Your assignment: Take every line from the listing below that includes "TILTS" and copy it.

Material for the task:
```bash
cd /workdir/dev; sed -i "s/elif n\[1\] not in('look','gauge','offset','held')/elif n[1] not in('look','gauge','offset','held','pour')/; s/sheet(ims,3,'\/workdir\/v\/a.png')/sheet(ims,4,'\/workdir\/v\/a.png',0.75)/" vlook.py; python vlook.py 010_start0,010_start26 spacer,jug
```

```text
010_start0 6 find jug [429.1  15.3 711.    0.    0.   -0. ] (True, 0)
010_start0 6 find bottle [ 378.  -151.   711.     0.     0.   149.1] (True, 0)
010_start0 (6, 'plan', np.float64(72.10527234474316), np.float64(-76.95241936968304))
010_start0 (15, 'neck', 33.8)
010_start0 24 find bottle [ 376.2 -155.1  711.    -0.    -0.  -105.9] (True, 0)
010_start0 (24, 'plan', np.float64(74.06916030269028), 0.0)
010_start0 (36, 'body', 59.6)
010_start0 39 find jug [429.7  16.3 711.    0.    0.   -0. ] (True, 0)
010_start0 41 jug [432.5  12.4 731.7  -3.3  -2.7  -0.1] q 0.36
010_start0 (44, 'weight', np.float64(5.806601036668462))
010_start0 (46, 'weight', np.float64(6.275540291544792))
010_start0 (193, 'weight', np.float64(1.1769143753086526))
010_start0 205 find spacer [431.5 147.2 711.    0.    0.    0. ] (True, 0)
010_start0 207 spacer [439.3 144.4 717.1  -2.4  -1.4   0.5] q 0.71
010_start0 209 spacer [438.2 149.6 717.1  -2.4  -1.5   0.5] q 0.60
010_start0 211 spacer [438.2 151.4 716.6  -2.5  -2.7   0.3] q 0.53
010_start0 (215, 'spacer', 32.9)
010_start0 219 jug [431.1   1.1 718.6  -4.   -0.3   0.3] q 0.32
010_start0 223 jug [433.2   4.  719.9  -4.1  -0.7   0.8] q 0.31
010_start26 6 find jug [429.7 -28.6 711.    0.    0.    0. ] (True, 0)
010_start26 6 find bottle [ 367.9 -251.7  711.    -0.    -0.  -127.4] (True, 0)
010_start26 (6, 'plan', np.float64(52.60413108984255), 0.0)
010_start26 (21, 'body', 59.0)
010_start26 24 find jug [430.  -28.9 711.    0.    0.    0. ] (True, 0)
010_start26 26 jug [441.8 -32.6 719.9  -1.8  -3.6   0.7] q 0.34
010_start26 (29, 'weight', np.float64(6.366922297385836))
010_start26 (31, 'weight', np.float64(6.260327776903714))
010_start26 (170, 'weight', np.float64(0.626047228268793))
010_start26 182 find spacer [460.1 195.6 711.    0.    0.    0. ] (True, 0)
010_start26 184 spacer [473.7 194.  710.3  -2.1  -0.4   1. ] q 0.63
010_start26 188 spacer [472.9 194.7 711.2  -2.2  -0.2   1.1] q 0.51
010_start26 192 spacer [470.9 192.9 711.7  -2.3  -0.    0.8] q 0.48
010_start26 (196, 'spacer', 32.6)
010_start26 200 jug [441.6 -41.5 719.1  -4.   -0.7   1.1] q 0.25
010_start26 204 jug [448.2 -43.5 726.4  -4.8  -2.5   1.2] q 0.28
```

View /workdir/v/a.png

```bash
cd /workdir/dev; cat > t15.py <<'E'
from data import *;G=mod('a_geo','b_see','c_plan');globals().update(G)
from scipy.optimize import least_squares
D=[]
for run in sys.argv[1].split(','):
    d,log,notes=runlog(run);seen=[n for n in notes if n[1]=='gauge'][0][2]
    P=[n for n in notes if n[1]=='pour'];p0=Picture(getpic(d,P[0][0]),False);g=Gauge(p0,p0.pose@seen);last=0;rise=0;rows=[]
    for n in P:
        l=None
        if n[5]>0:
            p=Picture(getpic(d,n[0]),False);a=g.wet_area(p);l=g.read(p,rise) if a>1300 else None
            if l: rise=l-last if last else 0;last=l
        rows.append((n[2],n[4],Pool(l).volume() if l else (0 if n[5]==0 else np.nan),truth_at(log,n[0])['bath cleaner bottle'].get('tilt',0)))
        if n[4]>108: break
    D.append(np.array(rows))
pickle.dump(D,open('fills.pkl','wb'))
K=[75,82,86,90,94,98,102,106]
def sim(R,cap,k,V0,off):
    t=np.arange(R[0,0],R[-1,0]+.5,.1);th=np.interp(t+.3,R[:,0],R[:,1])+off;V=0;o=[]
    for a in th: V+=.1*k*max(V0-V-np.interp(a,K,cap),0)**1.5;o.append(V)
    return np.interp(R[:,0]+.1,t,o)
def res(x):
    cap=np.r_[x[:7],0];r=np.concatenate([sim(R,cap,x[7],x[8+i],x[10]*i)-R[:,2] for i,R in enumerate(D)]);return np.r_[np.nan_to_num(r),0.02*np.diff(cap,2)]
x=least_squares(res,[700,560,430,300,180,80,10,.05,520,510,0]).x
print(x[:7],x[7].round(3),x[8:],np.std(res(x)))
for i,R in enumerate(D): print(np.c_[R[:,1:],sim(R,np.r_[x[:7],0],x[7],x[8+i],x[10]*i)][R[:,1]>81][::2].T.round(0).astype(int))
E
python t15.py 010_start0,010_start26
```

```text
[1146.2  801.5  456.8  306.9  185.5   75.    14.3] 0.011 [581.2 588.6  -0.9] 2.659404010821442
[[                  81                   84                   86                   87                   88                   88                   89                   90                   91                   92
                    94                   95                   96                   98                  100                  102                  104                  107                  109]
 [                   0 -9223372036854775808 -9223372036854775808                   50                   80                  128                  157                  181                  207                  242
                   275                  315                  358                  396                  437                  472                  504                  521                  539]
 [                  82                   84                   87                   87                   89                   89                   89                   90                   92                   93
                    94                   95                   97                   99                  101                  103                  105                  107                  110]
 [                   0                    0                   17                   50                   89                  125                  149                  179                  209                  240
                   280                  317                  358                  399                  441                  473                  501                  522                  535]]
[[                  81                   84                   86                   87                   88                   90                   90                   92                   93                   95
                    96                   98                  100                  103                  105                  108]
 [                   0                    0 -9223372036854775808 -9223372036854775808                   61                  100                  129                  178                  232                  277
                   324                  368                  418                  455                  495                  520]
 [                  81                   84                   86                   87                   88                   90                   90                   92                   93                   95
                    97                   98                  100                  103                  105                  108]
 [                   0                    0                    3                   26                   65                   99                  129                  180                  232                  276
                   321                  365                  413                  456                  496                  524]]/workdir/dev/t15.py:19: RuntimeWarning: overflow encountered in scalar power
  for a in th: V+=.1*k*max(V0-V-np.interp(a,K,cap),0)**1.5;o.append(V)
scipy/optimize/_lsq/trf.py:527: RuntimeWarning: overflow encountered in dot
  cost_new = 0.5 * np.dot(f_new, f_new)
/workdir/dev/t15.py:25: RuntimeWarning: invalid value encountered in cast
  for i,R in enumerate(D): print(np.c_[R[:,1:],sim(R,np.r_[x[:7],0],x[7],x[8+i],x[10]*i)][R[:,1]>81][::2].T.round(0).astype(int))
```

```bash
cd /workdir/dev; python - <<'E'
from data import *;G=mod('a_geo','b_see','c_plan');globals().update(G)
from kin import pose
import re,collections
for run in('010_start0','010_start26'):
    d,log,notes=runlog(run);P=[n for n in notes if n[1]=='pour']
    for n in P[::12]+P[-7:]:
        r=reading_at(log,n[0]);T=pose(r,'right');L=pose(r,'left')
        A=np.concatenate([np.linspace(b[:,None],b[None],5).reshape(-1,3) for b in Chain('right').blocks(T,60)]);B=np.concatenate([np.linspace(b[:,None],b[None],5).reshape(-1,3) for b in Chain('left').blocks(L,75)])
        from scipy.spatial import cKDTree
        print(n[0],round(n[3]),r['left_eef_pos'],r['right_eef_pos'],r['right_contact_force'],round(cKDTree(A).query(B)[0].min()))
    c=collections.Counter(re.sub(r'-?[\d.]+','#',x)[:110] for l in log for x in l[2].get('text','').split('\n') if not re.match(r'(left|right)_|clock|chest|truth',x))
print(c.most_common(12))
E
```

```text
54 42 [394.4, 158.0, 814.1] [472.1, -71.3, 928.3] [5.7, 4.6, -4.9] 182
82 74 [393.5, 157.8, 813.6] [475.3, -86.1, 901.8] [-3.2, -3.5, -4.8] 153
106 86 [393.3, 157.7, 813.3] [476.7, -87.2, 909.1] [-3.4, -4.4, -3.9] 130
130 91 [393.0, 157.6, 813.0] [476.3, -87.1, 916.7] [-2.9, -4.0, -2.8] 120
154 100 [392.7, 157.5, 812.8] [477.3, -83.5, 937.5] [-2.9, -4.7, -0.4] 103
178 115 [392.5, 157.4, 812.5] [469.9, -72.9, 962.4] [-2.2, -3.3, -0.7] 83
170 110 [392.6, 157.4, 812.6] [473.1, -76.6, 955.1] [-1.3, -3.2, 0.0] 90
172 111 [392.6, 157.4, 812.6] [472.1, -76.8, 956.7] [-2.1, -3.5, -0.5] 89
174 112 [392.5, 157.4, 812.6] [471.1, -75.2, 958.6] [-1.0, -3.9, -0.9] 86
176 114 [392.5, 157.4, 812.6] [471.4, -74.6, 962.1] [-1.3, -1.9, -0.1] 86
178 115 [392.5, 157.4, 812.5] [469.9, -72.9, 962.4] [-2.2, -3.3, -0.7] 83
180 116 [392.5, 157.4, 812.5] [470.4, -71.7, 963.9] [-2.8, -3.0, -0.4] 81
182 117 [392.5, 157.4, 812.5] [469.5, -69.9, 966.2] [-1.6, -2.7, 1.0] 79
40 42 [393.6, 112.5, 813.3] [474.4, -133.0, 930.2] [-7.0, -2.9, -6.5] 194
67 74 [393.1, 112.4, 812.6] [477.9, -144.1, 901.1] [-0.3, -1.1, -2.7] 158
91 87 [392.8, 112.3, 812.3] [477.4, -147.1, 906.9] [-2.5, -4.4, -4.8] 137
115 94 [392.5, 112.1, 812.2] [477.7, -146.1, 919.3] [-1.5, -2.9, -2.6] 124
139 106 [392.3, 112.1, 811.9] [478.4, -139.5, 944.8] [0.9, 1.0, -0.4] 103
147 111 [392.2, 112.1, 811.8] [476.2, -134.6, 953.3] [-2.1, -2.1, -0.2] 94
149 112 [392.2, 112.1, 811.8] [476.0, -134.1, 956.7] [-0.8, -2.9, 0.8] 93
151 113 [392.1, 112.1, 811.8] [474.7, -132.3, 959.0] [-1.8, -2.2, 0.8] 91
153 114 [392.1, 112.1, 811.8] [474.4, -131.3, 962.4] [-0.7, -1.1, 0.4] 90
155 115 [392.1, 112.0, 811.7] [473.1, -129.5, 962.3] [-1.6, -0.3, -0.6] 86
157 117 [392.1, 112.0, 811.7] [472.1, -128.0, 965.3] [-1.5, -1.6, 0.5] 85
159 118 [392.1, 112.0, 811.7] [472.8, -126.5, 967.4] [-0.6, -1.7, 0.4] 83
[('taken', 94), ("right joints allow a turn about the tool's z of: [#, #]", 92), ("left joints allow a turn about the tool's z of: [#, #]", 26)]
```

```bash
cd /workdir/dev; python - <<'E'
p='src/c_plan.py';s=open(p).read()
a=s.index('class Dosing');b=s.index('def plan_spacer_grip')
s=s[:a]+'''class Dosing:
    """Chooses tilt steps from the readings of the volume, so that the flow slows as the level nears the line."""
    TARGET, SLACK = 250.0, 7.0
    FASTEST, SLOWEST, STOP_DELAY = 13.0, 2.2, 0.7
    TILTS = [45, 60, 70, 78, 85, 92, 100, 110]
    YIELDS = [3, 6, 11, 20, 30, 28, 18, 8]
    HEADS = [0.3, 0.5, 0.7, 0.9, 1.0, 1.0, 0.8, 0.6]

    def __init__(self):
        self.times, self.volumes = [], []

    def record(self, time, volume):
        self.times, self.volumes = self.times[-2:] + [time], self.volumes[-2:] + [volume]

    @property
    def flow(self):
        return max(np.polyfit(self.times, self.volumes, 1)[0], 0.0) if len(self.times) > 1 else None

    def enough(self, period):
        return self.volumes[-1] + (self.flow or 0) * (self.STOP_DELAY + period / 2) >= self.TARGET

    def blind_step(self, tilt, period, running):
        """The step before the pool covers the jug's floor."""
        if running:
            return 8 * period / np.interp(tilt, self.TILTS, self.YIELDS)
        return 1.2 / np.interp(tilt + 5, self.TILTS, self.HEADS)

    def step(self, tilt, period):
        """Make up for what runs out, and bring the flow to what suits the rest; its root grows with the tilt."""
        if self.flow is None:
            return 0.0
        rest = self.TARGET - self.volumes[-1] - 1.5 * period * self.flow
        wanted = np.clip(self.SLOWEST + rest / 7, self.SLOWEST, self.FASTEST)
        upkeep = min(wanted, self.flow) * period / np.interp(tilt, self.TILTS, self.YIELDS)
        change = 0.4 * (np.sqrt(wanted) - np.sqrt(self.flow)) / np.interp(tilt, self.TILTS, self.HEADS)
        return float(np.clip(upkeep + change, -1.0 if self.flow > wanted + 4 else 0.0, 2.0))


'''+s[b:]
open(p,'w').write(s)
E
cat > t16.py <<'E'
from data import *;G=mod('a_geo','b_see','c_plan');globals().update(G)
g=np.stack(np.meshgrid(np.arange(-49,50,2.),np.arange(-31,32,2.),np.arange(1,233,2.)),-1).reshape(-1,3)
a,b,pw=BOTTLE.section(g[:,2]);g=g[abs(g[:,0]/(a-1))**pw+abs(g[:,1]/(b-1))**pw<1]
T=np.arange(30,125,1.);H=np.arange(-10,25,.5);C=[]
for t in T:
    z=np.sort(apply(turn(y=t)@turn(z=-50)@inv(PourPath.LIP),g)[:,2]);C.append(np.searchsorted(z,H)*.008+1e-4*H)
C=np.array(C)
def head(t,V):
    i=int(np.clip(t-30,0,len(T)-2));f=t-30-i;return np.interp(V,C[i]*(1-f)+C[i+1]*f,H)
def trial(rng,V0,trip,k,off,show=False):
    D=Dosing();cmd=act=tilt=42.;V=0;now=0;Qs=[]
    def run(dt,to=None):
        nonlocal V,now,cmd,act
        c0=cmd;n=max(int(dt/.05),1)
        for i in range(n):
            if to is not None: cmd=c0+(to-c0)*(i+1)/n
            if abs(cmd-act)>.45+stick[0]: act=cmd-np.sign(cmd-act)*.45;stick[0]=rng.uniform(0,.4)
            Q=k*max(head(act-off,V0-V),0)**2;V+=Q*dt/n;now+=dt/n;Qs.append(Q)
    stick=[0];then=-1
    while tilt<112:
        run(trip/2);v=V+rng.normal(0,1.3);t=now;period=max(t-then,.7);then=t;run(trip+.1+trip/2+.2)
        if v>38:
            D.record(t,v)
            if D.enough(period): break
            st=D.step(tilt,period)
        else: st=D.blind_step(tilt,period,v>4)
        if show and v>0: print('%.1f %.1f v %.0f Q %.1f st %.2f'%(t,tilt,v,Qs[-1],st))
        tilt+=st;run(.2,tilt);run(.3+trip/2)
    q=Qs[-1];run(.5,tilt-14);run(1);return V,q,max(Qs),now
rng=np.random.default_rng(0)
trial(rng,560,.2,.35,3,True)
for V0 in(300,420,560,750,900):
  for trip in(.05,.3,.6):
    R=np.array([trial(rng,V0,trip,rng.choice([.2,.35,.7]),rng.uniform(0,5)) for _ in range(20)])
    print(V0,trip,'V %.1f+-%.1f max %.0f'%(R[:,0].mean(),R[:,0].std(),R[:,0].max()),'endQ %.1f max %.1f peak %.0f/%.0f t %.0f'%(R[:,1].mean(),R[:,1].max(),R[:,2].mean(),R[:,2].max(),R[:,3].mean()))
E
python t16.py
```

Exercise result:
    TILTS = [45, 60, 70, 78, 85, 92, 100, 110]
            return 8 * period / np.interp(tilt, self.TILTS, self.YIELDS)
        return 1.2 / np.interp(tilt + 5, self.TILTS, self.HEADS)
        upkeep = min(wanted, self.flow) * period / np.interp(tilt, self.TILTS, self.YIELDS)
        change = 0.4 * (np.sqrt(wanted) - np.sqrt(self.flow)) / np.interp(tilt, self.TILTS, self.HEADS)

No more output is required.